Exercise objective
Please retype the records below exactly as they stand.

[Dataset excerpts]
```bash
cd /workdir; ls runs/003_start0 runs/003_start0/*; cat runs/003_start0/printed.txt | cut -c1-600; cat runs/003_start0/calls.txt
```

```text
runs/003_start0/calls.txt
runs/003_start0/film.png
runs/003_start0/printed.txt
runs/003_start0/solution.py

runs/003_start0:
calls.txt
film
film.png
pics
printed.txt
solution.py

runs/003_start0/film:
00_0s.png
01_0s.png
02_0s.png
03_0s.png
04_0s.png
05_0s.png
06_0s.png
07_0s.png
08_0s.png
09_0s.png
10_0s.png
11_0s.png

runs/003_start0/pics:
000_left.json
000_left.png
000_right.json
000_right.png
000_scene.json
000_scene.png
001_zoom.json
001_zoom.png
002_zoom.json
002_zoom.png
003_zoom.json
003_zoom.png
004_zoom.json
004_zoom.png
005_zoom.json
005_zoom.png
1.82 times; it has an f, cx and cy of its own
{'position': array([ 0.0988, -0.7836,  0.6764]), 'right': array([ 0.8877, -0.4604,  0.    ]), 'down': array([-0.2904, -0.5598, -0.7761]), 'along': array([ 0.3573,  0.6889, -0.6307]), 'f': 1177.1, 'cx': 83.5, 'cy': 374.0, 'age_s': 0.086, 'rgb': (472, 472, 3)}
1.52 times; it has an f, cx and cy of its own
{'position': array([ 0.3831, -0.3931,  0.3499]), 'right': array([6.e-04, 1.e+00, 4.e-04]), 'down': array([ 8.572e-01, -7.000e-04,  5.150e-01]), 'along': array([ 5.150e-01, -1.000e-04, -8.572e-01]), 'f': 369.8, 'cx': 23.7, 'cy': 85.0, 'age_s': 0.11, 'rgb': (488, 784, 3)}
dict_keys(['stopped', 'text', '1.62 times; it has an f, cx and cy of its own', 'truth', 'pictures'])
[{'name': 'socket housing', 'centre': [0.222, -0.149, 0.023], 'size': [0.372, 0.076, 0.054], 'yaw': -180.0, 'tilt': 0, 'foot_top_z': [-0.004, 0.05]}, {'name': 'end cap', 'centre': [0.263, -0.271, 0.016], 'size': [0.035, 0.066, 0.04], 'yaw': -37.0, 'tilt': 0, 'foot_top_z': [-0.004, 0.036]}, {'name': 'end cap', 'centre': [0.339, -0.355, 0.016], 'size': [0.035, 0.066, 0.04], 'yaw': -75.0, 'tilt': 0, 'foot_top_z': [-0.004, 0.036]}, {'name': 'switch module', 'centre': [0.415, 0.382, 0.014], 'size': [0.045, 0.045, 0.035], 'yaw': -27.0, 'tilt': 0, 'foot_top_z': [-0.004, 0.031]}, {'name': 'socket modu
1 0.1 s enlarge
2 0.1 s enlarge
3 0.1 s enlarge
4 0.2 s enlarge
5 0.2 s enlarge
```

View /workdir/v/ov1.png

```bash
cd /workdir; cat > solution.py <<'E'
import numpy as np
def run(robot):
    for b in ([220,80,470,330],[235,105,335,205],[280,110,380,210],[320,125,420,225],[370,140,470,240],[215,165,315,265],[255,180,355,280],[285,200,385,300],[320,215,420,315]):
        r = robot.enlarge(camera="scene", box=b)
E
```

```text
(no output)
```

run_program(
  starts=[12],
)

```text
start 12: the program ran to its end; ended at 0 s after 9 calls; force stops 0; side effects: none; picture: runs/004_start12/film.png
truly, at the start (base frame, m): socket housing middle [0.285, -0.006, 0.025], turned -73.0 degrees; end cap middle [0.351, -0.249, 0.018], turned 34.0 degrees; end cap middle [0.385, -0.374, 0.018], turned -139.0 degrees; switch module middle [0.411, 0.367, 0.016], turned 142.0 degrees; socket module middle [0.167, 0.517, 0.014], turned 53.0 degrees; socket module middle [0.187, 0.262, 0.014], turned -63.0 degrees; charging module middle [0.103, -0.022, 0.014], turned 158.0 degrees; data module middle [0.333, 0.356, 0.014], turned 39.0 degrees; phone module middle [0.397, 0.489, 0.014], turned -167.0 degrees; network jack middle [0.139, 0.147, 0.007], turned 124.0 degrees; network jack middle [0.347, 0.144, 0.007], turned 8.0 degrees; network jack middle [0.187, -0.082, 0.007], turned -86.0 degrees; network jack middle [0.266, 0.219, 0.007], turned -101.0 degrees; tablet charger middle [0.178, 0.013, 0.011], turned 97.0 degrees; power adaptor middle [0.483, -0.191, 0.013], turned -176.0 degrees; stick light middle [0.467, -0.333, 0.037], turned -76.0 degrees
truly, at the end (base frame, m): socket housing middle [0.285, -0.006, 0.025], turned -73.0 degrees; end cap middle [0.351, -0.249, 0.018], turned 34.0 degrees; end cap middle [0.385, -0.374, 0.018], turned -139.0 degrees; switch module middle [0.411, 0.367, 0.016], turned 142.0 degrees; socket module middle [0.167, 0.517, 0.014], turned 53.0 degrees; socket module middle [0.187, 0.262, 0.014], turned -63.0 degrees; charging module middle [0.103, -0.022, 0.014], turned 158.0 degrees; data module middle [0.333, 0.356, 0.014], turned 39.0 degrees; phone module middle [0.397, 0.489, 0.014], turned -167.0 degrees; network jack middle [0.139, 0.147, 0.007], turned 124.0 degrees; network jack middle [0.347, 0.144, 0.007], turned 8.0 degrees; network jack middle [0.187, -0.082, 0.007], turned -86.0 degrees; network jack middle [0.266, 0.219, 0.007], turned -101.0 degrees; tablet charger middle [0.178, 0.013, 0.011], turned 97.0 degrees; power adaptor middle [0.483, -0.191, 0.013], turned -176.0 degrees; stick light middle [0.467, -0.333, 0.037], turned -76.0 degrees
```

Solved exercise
```bash
cd /workdir; ls runs/003_start0 runs/003_start0/*; cat runs/003_start0/printed.txt | cut -c1-600; cat runs/003_start0/calls.txt
```

```text
runs/003_start0/calls.txt
runs/003_start0/film.png
runs/003_start0/printed.txt
runs/003_start0/solution.py

runs/003_start0:
calls.txt
film
film.png
pics
printed.txt
solution.py

runs/003_start0/film:
00_0s.png
01_0s.png
02_0s.png
03_0s.png
04_0s.png
05_0s.png
06_0s.png
07_0s.png
08_0s.png
09_0s.png
10_0s.png
11_0s.png

runs/003_start0/pics:
000_left.json
000_left.png
000_right.json
000_right.png
000_scene.json
000_scene.png
001_zoom.json
001_zoom.png
002_zoom.json
002_zoom.png
003_zoom.json
003_zoom.png
004_zoom.json
004_zoom.png
005_zoom.json
005_zoom.png
1.82 times; it has an f, cx and cy of its own
{'position': array([ 0.0988, -0.7836,  0.6764]), 'right': array([ 0.8877, -0.4604,  0.    ]), 'down': array([-0.2904, -0.5598, -0.7761]), 'along': array([ 0.3573,  0.6889, -0.6307]), 'f': 1177.1, 'cx': 83.5, 'cy': 374.0, 'age_s': 0.086, 'rgb': (472, 472, 3)}
1.52 times; it has an f, cx and cy of its own
{'position': array([ 0.3831, -0.3931,  0.3499]), 'right': array([6.e-04, 1.e+00, 4.e-04]), 'down': array([ 8.572e-01, -7.000e-04,  5.150e-01]), 'along': array([ 5.150e-01, -1.000e-04, -8.572e-01]), 'f': 369.8, 'cx': 23.7, 'cy': 85.0, 'age_s': 0.11, 'rgb': (488, 784, 3)}
dict_keys(['stopped', 'text', '1.62 times; it has an f, cx and cy of its own', 'truth', 'pictures'])
[{'name': 'socket housing', 'centre': [0.222, -0.149, 0.023], 'size': [0.372, 0.076, 0.054], 'yaw': -180.0, 'tilt': 0, 'foot_top_z': [-0.004, 0.05]}, {'name': 'end cap', 'centre': [0.263, -0.271, 0.016], 'size': [0.035, 0.066, 0.04], 'yaw': -37.0, 'tilt': 0, 'foot_top_z': [-0.004, 0.036]}, {'name': 'end cap', 'centre': [0.339, -0.355, 0.016], 'size': [0.035, 0.066, 0.04], 'yaw': -75.0, 'tilt': 0, 'foot_top_z': [-0.004, 0.036]}, {'name': 'switch module', 'centre': [0.415, 0.382, 0.014], 'size': [0.045, 0.045, 0.035], 'yaw': -27.0, 'tilt': 0, 'foot_top_z': [-0.004, 0.031]}, {'name': 'socket modu
1 0.1 s enlarge
2 0.1 s enlarge
3 0.1 s enlarge
4 0.2 s enlarge
5 0.2 s enlarge
```

View /workdir/v/ov1.png

```bash
cd /workdir; cat > solution.py <<'E'
import numpy as np
def run(robot):
    for b in ([220,80,470,330],[235,105,335,205],[280,110,380,210],[320,125,420,225],[370,140,470,240],[215,165,315,265],[255,180,355,280],[285,200,385,300],[320,215,420,315]):
        r = robot.enlarge(camera="scene", box=b)
E
```

```text
(no output)
```

run_program(
  starts=[12],
)

```text
start 12: the program ran to its end; ended at 0 s after 9 calls; force stops 0; side effects: none; picture: runs/004_start12/film.png
truly, at the start (base frame, m): socket housing middle [0.285, -0.006, 0.025], turned -73.0 degrees; end cap middle [0.351, -0.249, 0.018], turned 34.0 degrees; end cap middle [0.385, -0.374, 0.018], turned -139.0 degrees; switch module middle [0.411, 0.367, 0.016], turned 142.0 degrees; socket module middle [0.167, 0.517, 0.014], turned 53.0 degrees; socket module middle [0.187, 0.262, 0.014], turned -63.0 degrees; charging module middle [0.103, -0.022, 0.014], turned 158.0 degrees; data module middle [0.333, 0.356, 0.014], turned 39.0 degrees; phone module middle [0.397, 0.489, 0.014], turned -167.0 degrees; network jack middle [0.139, 0.147, 0.007], turned 124.0 degrees; network jack middle [0.347, 0.144, 0.007], turned 8.0 degrees; network jack middle [0.187, -0.082, 0.007], turned -86.0 degrees; network jack middle [0.266, 0.219, 0.007], turned -101.0 degrees; tablet charger middle [0.178, 0.013, 0.011], turned 97.0 degrees; power adaptor middle [0.483, -0.191, 0.013], turned -176.0 degrees; stick light middle [0.467, -0.333, 0.037], turned -76.0 degrees
truly, at the end (base frame, m): socket housing middle [0.285, -0.006, 0.025], turned -73.0 degrees; end cap middle [0.351, -0.249, 0.018], turned 34.0 degrees; end cap middle [0.385, -0.374, 0.018], turned -139.0 degrees; switch module middle [0.411, 0.367, 0.016], turned 142.0 degrees; socket module middle [0.167, 0.517, 0.014], turned 53.0 degrees; socket module middle [0.187, 0.262, 0.014], turned -63.0 degrees; charging module middle [0.103, -0.022, 0.014], turned 158.0 degrees; data module middle [0.333, 0.356, 0.014], turned 39.0 degrees; phone module middle [0.397, 0.489, 0.014], turned -167.0 degrees; network jack middle [0.139, 0.147, 0.007], turned 124.0 degrees; network jack middle [0.347, 0.144, 0.007], turned 8.0 degrees; network jack middle [0.187, -0.082, 0.007], turned -86.0 degrees; network jack middle [0.266, 0.219, 0.007], turned -101.0 degrees; tablet charger middle [0.178, 0.013, 0.011], turned 97.0 degrees; power adaptor middle [0.483, -0.191, 0.013], turned -176.0 degrees; stick light middle [0.467, -0.333, 0.037], turned -76.0 degrees
```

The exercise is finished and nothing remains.